Diet and Healthy Sperm
Diet Affects Sperm Health
It certainly seems that the information that a man's diet affects his sperm health should not be making current headlines, but it is. There have been some studies done over the past two years, two at Harvard and one in Brazil that confirm what most of us already know. Eating poorly produces poor quality sperm. For years women have closely monitored their diets in a bid to ensure optimum health in order to conceive. Men are just catching on. Although it's hard to believe, it's true. Maybe it is because women have been at the center of the fertility issue for years, when in fact, men account for 40 percent of the cases of infertility and conception problems.
Drop the Donut, Fella - Trans-fats are Killers
In one of the Harvard studies, researchers found that men with the lowest trans-fatty acid intake had roughly double the average sperm concentration as other men - 79 million sperm per mL compared to 48 million among those with the highest intake of trans-fat laden food. Study author Audrey Gaskins, a PhD candidate at the Harvard School of Public Health says that more research is needed, but it's possible that trans-fats may accumulate in sperm and wipe them out over time.

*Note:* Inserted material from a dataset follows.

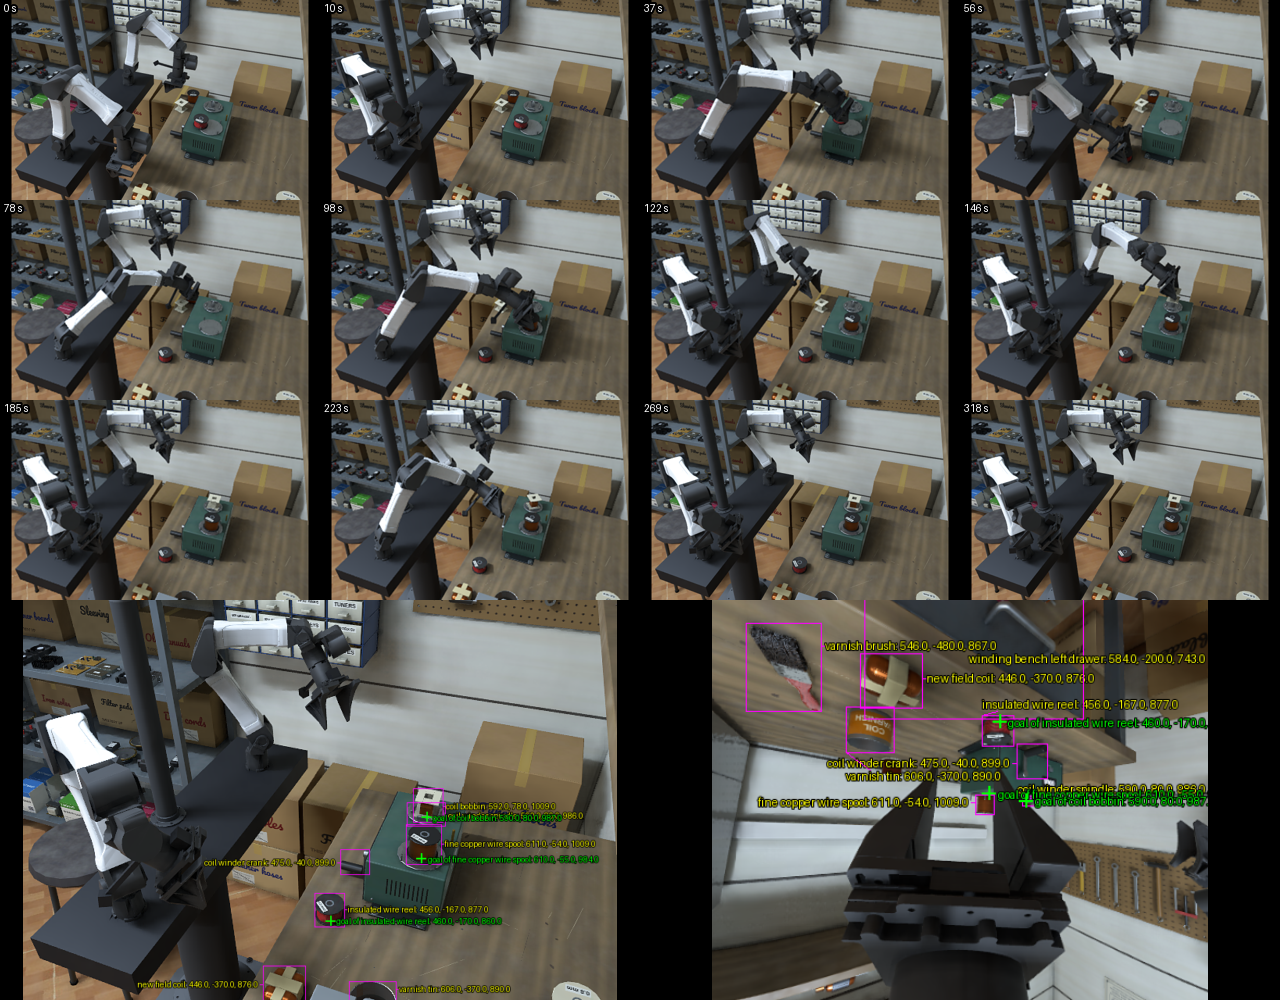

In a second study, the semen of 188 college-aged men were examined by Crimson researchers and found that those who ate a healthy diet, one with a lot of fresh fruits, vegetables, whole grains, legumes, and fish, had more motile sperm than those whose diets were comprised of pizza and foods with high trans-fat content. The motility rates of the healthy men were nearly seven percent higher than those of the less-healthy men.
Ms. Gaskins explains that "A healthy diet with lots of plant foods tends to be packed with antioxidants. Oxidative stress can impair sperm, but eating antioxidant-rich foods may protect semen quality."
Eat the Mediterranean Way
The best and easiest way to boost diet quality is to cut down (or cut out) packaged foods, which tend to be high in trans fats and low in antioxidants. A Mediterranean style diet that is based on fish, lots of fresh vegetables and olive oil is a good choice for eating to enhance sperm performance. Fish contains Omega 3 and Omega 6 fatty acids, the kind of fat the body needs for health and what a man's body needs for production of healthy sperm. Olive oil and flax seed oil are healthy sources of Omegas as well.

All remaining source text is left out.